ATPase assay in the presence of p47
The p97-resin (~1 µM p97 hexamer) was suspended in 50 µL of p97 storage buffer containing 3.3 µM p47 monomer, followed by 5 mM ATP to initiate the reaction. The rate of ATP hydrolysis was determined as above and the percent activity was calculated and plotted. Data from this study are provided in Fig. 1c.
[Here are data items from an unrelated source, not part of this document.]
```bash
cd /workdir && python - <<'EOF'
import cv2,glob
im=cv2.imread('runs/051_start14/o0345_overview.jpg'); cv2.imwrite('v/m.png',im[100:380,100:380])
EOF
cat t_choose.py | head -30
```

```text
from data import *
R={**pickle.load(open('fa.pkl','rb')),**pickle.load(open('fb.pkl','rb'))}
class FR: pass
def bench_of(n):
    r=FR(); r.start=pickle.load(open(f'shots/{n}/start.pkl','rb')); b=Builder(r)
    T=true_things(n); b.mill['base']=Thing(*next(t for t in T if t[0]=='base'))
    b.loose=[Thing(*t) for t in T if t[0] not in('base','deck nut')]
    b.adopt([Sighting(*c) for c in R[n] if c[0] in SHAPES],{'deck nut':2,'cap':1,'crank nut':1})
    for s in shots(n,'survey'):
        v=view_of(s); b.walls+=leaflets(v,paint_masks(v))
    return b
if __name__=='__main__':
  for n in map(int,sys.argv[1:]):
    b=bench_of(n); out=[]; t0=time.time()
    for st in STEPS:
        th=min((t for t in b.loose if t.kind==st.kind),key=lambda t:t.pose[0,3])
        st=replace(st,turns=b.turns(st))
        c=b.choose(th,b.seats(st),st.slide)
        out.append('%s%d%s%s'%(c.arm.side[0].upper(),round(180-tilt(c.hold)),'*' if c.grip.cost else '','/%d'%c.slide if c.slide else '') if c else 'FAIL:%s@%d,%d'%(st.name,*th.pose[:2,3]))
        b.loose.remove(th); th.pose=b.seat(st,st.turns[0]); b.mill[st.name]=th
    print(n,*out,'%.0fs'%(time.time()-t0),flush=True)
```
Affinity capture of [35S]-p47 from a cellular extract. E. coli
BL21(DE3) cells transformed with a p47 expression plasmid were grown in LB (20 mL) with 100 µg/mL of ampicillin until OD600 value of 0.6. The culture was then centrifuged (1500 × g for 10 min), gently resuspened in 20 mL of GMML (glycerol based minimal media supplemented with leucine), and incubated for 5 min. Protein expression was then induced with 0.5 mM IPTG in the presence of 60 µL (100 µCi) of [35S]-methionine for 4 h at 37°C. Cells were pelleted by centrifugation (1500 × g for 10 min), resuspended in 500 µL of lysis buffer (50 mM HEPES, 150 mM KCl, 5 mM MgCl2, 5% glycerol, pH 7.4) supplemented with lysozyme (3 mg), incubated on ice for 30 min, and sonicated with a 5 sec pulse/10 sec pause cycle three times. Cell lysates were cleared by centrifugation (16,000 × g for 15 min at 4°C). The soluble fraction was collected and incubated with 1 mL of resin bearing 10 mg/mL p97 for 30 min at 21°C. The resin mixture was washed three times with wash buffer (50 mM HEPES, pH 7.4, 150 mM KCl, 5 mM MgCl2, 5% glycerol). Bound p47 was then eluted by addition 8 M urea (200 µL). The fractions were run on a 12% SDS PAGE gel. The gel was exposed for 18 h on a phosphorimaging casette, and images were collected on a Storm 840 phosphorimager (GE Healthcare). Data from this study are provided in Fig. 1d.
Functional chromatography
A solution of crude extract (1 mg/mL) in PBK (1 mL) was added to 150 µL of resin bearing 5 mg/mL of p97 in a 2 mL Eppendorf tube and mixed on an inversion rotator at 4°C. After 12 h, the supernatant was discarded and the resin washed three times with 500 µL of PBK. After the third wash, bound molecules were eluted with 95% EtOH. The EtOH fraction was transferred to a glass vial, dried by airflow, and analyzed via HPLC followed by high-resolution mass spectrometry (HRMS). Control experiments were run using resin bearing 5 mg/mL of FtsZ.
Supplementary Material
Acknowledgements
This work was supported by start-up funds provided by the University of Arizona, National Institute of Environmental Health Sciences RO1 ES023758 (E.C.), National Cancer Institute Grant R01 CA90265 (A.A.L.G.), National Cancer Institute R01 CA154377 (D.D.Z.), and National Institute of Environmental Health Sciences ES006694 (a center grant).